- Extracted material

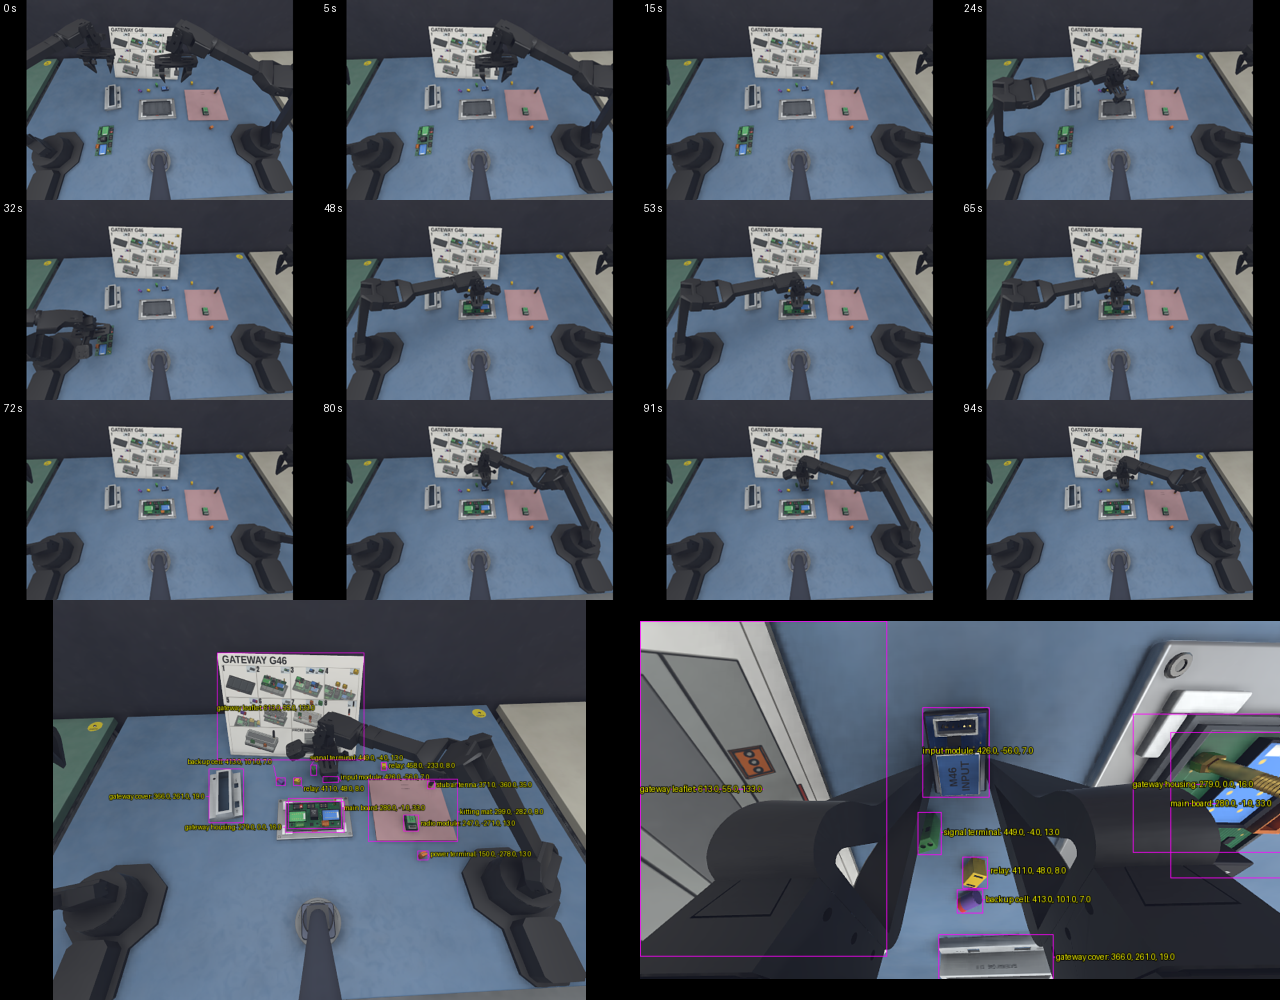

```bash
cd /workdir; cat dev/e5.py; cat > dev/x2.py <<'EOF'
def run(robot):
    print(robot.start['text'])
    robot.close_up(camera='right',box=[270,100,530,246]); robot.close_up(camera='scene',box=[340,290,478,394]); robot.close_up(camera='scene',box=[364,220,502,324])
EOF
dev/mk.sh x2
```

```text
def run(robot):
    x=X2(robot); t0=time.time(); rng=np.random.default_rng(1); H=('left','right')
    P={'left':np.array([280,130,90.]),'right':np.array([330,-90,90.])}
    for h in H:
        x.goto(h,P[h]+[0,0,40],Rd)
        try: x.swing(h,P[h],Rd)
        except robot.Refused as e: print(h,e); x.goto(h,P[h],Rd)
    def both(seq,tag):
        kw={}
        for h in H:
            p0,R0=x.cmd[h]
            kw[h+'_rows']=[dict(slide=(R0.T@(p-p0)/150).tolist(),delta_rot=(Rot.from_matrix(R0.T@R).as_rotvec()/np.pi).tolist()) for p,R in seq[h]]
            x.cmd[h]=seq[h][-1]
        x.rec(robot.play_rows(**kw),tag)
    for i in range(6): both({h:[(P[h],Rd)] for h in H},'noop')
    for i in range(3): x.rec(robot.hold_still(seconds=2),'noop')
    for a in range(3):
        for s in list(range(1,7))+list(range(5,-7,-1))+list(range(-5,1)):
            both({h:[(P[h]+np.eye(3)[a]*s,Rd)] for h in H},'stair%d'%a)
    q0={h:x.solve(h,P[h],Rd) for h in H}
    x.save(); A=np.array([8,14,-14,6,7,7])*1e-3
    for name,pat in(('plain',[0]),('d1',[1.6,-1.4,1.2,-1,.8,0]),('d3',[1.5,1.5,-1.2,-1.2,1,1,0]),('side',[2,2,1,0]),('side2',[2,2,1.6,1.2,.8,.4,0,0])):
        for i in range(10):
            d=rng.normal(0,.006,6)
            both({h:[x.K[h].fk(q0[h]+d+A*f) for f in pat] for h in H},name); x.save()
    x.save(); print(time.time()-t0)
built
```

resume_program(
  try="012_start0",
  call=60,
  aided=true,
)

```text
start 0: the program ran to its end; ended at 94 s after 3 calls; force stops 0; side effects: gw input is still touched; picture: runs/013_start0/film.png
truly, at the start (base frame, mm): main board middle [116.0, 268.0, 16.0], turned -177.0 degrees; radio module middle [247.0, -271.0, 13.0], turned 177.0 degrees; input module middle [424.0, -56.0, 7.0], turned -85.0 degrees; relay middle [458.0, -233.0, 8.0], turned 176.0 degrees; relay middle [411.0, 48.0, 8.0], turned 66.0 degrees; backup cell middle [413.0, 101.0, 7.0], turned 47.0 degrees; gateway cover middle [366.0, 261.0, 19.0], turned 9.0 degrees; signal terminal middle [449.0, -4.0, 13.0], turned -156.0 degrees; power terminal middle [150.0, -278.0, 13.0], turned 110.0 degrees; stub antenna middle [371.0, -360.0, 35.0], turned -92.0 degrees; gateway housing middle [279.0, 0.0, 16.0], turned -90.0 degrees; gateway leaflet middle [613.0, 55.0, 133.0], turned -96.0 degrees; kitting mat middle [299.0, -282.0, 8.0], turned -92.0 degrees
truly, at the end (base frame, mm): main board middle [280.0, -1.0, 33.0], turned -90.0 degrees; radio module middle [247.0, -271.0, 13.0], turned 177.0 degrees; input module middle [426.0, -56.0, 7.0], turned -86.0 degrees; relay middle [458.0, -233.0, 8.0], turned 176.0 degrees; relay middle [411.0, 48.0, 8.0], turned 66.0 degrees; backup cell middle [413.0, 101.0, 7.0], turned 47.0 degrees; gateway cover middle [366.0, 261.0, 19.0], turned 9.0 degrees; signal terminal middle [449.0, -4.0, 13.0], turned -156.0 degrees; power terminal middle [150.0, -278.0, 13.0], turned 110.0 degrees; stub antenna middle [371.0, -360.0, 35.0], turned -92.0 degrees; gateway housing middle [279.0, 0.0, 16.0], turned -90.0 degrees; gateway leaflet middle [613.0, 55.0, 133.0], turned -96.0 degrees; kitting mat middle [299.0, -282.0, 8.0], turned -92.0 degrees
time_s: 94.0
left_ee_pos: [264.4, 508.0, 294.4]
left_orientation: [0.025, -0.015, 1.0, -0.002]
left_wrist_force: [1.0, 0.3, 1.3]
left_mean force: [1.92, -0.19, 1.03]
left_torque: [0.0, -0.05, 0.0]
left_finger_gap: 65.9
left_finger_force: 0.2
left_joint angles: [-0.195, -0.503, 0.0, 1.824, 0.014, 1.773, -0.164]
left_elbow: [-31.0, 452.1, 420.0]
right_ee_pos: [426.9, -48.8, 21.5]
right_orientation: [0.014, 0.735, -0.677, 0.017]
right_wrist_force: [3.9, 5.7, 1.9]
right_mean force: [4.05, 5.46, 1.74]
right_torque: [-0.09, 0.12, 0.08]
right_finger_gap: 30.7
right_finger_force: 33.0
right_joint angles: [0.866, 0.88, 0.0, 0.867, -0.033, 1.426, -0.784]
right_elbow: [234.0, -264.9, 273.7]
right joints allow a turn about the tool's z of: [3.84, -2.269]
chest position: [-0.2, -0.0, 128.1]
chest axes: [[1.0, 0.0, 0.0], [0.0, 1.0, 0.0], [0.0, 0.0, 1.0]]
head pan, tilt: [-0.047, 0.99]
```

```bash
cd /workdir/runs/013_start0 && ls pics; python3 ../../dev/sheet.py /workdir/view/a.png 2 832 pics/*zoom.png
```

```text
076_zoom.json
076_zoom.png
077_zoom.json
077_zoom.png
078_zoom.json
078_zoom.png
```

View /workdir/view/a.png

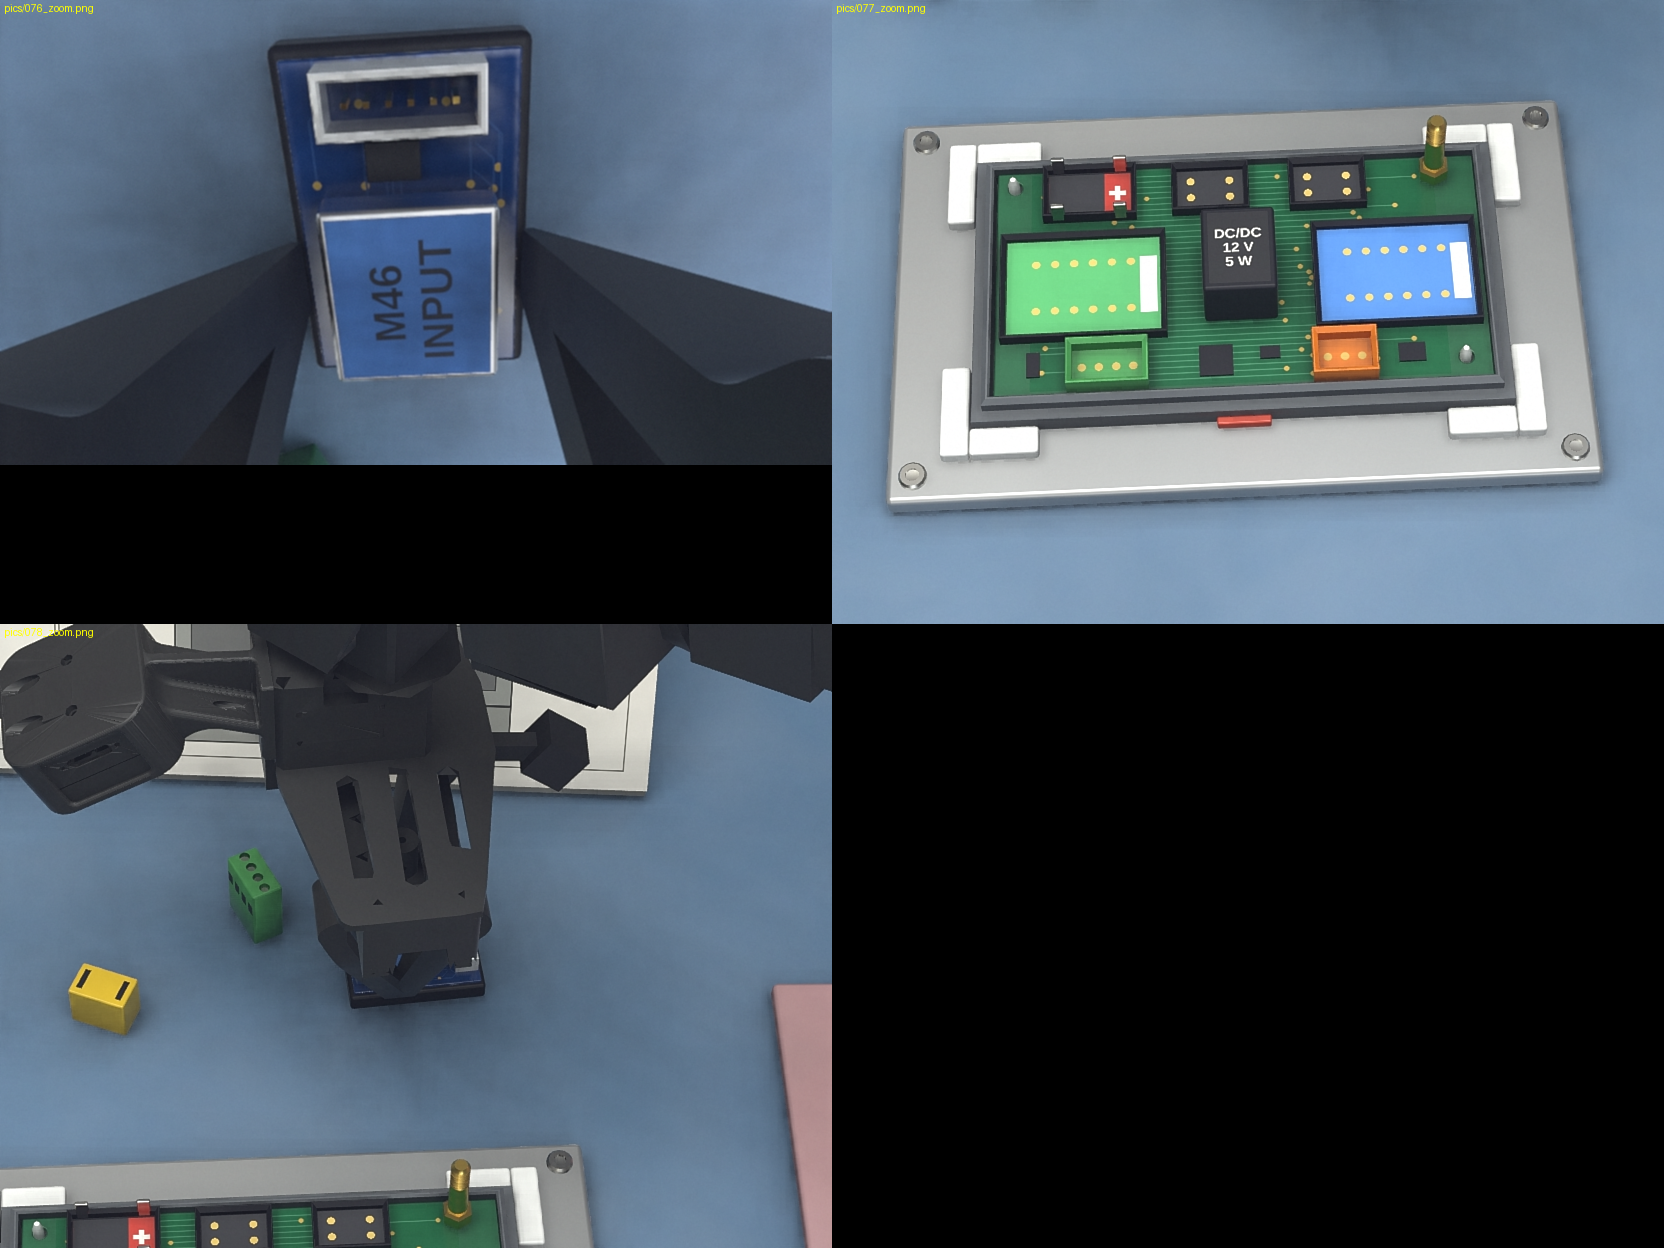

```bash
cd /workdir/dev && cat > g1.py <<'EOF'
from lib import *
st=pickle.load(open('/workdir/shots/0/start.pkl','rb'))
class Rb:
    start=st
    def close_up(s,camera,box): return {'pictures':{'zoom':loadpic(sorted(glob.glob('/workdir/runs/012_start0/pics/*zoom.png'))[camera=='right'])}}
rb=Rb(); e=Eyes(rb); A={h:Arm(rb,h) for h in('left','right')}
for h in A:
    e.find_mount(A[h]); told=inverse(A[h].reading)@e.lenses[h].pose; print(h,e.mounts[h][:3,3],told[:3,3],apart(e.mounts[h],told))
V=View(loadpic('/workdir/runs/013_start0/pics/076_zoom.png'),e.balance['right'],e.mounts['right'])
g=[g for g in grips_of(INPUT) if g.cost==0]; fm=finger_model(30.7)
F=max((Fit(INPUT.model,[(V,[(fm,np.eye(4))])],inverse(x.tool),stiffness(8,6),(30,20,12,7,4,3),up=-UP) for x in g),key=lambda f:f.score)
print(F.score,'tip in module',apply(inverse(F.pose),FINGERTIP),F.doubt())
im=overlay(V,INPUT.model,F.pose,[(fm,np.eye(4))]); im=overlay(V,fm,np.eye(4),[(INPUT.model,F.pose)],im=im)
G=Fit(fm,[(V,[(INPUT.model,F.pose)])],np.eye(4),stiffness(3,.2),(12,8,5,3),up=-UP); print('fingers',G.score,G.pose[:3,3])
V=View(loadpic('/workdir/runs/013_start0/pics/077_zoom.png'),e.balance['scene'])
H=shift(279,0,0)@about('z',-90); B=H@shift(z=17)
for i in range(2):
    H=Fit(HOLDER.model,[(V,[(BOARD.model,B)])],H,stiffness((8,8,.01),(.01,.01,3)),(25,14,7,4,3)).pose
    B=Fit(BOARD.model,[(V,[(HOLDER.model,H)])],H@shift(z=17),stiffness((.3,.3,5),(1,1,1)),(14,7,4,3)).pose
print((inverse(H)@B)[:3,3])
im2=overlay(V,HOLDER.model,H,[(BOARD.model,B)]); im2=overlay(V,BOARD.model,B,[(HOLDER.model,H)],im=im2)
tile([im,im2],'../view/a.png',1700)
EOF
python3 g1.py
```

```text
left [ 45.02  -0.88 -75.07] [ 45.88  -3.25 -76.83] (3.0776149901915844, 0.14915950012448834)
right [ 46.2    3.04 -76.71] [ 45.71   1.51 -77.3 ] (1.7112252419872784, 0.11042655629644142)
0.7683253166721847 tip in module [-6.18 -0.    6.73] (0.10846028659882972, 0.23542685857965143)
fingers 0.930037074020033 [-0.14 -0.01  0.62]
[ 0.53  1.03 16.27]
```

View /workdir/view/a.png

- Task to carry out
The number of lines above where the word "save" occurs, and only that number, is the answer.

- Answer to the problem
3